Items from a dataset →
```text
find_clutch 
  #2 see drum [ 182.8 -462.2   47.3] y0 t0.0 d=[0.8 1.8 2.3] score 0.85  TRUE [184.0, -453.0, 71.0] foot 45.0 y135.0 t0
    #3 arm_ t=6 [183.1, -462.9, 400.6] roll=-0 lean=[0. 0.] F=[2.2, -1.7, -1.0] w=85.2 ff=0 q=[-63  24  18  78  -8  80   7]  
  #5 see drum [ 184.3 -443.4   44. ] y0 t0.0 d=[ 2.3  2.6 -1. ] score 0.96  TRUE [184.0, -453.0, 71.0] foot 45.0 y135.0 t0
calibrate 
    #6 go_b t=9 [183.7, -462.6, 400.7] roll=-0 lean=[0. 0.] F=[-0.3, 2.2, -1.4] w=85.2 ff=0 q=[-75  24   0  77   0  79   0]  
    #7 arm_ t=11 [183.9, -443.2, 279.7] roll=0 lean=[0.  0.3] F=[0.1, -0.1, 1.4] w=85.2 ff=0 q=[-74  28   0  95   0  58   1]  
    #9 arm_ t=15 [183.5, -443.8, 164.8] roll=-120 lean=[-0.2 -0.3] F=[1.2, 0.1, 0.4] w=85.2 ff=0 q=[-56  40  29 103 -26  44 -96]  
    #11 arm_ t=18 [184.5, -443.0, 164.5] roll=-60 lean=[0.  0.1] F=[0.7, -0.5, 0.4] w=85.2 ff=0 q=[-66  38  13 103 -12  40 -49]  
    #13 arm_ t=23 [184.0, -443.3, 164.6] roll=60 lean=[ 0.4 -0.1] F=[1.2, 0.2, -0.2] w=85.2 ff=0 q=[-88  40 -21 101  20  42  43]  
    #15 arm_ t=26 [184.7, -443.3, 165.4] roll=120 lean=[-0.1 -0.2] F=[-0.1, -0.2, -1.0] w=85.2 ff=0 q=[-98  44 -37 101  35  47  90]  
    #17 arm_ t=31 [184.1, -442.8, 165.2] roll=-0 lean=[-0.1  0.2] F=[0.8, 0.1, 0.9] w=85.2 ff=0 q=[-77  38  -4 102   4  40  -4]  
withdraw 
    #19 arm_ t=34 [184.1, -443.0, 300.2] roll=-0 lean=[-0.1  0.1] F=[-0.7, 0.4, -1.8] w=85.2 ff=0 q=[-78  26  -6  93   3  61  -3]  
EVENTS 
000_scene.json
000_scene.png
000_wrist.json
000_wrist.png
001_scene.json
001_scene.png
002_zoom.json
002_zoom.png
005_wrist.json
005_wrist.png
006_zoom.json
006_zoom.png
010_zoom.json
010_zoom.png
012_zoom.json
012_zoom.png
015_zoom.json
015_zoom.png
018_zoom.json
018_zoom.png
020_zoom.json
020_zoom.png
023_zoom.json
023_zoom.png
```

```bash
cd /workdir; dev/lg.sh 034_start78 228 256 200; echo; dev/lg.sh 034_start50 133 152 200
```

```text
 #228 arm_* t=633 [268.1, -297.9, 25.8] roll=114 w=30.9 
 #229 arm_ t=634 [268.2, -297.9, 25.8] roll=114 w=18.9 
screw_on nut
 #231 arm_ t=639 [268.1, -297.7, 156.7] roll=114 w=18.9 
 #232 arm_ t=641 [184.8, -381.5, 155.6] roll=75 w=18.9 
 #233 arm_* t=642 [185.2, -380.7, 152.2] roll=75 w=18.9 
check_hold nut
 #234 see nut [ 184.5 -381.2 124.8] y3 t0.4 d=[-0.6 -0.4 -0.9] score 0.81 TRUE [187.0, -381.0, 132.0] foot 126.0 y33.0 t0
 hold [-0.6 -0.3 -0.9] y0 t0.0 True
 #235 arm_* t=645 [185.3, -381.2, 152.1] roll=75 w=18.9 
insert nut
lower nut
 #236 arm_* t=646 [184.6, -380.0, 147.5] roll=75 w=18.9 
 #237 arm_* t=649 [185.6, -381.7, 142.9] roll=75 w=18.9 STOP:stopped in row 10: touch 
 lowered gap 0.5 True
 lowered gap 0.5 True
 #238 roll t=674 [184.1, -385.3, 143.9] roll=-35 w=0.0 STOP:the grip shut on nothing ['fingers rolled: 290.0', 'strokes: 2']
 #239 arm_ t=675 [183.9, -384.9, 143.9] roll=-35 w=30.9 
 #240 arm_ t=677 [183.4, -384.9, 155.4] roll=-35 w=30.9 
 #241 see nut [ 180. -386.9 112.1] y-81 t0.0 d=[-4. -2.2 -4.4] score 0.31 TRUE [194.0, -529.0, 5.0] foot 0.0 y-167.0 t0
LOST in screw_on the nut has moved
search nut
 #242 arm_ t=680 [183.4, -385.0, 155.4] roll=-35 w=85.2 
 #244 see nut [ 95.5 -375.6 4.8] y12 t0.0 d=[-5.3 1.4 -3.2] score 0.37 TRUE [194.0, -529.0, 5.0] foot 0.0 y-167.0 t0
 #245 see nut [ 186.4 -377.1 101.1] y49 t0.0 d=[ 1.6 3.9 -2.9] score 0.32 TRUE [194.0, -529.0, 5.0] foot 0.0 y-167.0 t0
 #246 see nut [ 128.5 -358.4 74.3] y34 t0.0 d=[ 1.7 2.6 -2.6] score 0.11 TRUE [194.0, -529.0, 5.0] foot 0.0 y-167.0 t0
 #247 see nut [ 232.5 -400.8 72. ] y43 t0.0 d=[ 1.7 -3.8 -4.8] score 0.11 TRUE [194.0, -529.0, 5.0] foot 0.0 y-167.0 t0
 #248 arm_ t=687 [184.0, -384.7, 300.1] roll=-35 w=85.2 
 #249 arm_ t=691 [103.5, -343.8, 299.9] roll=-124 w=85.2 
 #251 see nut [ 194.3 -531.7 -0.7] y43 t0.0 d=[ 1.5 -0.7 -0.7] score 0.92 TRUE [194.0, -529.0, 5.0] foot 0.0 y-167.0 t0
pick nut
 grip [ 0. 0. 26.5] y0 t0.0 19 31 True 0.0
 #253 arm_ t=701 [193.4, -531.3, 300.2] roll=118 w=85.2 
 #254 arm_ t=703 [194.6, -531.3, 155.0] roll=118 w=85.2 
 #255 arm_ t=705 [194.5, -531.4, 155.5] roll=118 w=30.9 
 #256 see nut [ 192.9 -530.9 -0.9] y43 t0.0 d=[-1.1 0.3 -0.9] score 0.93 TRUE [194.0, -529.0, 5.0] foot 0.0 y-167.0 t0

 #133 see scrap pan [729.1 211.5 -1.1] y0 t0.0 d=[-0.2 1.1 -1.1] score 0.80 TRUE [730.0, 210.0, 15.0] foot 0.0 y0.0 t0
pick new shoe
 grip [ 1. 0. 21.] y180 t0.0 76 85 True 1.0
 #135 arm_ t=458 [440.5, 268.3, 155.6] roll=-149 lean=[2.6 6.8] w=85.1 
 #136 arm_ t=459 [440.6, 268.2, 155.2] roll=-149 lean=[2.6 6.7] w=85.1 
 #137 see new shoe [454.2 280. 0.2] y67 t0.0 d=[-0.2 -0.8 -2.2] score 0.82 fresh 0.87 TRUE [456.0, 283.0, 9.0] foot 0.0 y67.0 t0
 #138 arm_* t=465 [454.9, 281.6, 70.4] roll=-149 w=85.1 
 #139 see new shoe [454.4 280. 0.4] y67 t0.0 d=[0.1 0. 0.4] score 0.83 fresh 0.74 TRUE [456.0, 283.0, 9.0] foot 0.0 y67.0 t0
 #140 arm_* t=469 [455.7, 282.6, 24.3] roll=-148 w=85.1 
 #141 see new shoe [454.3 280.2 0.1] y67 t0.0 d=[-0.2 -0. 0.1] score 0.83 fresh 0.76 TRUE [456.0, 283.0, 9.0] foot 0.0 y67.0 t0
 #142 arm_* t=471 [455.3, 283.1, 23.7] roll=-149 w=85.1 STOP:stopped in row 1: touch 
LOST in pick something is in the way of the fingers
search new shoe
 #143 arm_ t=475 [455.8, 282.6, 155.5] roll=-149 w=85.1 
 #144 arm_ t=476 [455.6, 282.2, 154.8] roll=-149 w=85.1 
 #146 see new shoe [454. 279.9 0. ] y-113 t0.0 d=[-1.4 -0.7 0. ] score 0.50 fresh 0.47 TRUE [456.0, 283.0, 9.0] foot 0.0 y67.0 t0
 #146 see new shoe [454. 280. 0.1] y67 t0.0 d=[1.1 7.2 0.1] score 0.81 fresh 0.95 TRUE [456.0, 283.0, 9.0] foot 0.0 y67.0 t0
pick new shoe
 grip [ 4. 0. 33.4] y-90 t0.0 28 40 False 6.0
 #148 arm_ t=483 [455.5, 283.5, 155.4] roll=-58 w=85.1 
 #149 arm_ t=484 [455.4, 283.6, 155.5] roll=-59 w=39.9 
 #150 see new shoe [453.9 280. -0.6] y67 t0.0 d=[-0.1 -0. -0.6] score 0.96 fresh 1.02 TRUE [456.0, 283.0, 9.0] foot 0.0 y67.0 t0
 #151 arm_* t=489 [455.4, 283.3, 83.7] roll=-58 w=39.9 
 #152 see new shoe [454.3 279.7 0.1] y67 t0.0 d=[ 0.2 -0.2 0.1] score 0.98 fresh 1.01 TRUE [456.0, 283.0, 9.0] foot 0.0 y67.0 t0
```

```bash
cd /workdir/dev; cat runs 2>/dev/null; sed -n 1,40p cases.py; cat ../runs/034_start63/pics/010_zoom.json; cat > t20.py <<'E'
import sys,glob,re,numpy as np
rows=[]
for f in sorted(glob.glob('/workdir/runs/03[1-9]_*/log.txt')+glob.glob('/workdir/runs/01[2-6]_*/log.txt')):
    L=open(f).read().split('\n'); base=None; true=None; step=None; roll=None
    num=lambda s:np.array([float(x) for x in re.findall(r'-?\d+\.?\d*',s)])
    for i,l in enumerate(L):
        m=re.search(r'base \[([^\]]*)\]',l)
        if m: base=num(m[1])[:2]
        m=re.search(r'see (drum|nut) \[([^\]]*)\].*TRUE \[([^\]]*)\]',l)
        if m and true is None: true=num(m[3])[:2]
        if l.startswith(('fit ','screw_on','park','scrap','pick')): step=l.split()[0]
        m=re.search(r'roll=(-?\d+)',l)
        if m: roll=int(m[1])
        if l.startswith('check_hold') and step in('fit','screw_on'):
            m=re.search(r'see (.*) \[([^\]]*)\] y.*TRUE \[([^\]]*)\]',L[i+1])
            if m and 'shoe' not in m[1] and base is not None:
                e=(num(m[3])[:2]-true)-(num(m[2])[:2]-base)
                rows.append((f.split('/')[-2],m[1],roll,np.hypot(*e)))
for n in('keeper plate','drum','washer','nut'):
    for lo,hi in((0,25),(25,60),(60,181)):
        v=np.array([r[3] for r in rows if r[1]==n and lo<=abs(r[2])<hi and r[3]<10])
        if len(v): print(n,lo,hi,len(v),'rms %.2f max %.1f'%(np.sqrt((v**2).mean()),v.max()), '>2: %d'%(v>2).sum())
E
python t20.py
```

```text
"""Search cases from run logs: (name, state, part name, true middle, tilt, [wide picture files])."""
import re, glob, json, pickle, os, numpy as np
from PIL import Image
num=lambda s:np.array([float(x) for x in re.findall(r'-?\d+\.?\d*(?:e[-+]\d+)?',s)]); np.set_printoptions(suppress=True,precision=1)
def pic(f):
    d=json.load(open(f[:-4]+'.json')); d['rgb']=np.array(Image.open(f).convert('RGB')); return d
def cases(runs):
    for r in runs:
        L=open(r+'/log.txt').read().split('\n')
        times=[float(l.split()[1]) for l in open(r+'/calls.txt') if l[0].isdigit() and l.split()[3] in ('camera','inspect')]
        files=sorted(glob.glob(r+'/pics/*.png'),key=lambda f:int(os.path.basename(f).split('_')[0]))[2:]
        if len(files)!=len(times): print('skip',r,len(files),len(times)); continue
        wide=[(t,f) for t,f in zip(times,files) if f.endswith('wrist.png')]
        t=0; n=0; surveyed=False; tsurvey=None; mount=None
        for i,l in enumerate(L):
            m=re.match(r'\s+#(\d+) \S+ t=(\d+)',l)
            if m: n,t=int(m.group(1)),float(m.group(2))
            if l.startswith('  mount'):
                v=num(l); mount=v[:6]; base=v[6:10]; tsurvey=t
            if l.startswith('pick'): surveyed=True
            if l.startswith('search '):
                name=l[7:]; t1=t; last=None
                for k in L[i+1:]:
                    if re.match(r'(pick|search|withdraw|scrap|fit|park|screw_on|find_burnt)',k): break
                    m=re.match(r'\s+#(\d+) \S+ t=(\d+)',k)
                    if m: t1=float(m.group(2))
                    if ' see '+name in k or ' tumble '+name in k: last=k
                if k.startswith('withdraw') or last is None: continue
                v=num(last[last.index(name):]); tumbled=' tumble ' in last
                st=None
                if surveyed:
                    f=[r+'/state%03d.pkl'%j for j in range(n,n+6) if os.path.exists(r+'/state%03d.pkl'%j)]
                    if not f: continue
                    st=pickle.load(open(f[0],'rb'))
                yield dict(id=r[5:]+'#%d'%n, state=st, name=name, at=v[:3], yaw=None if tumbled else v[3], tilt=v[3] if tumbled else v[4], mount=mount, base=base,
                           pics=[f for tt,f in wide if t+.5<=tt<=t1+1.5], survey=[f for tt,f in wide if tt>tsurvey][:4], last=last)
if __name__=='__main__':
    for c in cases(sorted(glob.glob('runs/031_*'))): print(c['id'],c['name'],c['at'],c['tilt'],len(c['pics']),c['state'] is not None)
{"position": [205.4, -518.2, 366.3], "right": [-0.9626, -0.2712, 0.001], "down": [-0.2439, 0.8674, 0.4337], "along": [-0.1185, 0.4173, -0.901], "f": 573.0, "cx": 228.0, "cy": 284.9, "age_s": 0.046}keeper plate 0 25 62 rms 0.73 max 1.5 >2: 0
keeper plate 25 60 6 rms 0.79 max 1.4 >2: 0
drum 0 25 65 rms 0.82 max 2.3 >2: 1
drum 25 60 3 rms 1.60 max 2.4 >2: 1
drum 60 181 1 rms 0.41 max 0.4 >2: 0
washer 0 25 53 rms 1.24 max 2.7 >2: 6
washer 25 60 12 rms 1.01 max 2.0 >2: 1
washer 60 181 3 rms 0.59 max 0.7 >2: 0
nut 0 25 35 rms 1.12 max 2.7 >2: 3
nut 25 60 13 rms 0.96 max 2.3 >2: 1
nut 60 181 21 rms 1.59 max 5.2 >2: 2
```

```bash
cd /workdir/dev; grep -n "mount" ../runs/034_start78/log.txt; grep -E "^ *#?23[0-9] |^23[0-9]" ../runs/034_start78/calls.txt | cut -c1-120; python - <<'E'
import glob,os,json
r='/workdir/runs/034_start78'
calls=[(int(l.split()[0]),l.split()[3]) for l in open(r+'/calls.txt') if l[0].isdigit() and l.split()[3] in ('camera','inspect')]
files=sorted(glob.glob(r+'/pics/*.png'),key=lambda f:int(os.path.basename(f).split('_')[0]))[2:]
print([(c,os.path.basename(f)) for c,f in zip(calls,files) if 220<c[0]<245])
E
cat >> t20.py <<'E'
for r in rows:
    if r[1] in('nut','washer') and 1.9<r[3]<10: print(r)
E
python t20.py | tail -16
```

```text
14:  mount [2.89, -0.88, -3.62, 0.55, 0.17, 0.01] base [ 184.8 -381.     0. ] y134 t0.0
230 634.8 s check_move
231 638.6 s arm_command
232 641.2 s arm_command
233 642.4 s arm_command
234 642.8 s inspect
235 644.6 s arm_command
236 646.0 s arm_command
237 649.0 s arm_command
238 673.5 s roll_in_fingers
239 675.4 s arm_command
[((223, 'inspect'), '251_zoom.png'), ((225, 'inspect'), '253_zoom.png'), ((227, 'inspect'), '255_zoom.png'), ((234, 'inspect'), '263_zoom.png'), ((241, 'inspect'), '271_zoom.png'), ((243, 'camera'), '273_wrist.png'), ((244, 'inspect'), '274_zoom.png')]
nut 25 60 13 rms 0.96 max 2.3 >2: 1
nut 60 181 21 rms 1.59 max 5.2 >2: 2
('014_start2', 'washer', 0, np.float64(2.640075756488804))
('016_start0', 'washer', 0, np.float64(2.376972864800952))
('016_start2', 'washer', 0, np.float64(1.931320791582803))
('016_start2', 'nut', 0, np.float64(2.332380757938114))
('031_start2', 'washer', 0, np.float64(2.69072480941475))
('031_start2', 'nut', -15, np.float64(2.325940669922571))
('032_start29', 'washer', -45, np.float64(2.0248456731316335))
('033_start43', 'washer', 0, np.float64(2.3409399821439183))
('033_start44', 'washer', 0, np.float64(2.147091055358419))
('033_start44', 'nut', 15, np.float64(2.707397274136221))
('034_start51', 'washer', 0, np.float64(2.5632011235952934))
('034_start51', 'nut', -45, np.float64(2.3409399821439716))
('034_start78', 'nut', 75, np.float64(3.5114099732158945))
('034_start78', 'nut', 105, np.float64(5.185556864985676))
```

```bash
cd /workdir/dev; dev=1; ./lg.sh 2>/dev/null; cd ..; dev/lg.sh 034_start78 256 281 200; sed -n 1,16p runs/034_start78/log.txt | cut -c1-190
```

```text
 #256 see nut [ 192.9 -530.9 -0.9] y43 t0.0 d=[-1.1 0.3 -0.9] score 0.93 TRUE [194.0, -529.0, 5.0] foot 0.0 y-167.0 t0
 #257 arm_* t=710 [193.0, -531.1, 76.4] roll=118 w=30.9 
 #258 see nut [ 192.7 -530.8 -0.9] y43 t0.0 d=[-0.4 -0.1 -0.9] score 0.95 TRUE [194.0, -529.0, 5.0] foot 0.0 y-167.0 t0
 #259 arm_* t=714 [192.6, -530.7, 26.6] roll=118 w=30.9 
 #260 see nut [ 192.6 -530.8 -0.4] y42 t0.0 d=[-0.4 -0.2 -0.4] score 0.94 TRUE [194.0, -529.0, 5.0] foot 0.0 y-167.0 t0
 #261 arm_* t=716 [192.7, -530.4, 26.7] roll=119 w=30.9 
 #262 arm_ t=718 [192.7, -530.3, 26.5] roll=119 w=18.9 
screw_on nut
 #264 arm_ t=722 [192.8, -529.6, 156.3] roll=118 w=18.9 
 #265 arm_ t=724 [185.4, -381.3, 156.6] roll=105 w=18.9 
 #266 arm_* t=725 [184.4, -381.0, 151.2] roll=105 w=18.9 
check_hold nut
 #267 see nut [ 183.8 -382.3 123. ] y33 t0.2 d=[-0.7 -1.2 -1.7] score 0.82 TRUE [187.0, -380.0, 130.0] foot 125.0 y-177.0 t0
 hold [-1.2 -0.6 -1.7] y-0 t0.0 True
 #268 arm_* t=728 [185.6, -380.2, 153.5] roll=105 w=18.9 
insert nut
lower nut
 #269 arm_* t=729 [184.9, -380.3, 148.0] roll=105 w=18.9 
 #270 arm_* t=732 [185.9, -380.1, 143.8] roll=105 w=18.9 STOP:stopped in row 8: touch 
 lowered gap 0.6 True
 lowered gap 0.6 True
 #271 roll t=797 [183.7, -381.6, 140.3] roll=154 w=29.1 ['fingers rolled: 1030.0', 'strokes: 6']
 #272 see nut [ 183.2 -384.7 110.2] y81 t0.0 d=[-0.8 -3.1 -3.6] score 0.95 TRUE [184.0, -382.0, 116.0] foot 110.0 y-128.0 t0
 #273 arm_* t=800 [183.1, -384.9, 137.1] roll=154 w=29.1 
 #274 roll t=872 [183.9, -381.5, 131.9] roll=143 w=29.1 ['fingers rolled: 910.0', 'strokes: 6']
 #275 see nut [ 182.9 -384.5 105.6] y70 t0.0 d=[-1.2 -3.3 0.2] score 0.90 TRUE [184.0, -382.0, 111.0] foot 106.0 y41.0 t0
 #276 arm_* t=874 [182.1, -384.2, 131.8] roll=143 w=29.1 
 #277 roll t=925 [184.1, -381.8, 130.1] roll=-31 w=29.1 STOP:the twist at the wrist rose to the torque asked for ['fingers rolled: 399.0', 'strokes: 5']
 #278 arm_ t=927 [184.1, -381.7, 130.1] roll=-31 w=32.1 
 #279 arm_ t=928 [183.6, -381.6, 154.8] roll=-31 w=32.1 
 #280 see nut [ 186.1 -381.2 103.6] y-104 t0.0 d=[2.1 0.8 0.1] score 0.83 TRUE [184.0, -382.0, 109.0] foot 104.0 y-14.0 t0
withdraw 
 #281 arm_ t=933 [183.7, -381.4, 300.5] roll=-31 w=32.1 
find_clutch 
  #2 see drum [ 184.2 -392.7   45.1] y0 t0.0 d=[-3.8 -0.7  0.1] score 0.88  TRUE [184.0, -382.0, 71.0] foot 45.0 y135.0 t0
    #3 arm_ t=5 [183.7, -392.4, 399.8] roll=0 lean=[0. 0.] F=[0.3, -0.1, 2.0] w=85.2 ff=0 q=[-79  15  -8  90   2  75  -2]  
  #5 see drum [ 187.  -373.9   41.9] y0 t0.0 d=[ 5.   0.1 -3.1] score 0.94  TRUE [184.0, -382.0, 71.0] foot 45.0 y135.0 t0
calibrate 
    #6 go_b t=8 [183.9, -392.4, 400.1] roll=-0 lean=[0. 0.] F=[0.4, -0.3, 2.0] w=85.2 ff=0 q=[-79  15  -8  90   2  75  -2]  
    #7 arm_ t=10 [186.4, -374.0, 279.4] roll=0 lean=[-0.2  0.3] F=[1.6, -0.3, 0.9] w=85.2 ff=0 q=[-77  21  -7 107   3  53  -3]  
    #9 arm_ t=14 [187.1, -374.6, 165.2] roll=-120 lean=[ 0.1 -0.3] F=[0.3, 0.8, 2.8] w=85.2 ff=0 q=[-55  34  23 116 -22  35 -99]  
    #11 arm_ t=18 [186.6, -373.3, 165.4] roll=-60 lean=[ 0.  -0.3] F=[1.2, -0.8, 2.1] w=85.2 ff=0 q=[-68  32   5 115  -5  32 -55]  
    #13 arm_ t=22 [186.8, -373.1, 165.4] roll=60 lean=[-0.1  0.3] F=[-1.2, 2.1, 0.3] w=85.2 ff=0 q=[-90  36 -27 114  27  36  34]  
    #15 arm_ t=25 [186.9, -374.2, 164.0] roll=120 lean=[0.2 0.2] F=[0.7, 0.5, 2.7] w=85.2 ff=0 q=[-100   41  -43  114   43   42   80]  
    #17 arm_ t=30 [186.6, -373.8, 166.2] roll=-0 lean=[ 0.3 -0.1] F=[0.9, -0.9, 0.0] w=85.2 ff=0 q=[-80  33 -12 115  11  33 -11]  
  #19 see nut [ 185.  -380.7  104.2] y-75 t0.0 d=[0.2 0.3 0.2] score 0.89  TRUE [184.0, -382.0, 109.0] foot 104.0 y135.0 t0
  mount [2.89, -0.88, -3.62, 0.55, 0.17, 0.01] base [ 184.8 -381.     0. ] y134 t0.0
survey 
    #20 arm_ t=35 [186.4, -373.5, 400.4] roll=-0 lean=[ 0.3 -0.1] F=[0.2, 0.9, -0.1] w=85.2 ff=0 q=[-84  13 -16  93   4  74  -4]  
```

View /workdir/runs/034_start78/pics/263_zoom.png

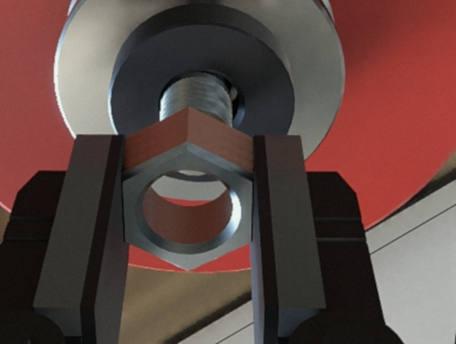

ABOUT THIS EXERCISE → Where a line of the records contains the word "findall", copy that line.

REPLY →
    num=lambda s:np.array([float(x) for x in re.findall(r'-?\d+\.?\d*',s)])
num=lambda s:np.array([float(x) for x in re.findall(r'-?\d+\.?\d*(?:e[-+]\d+)?',s)]); np.set_printoptions(suppress=True,precision=1)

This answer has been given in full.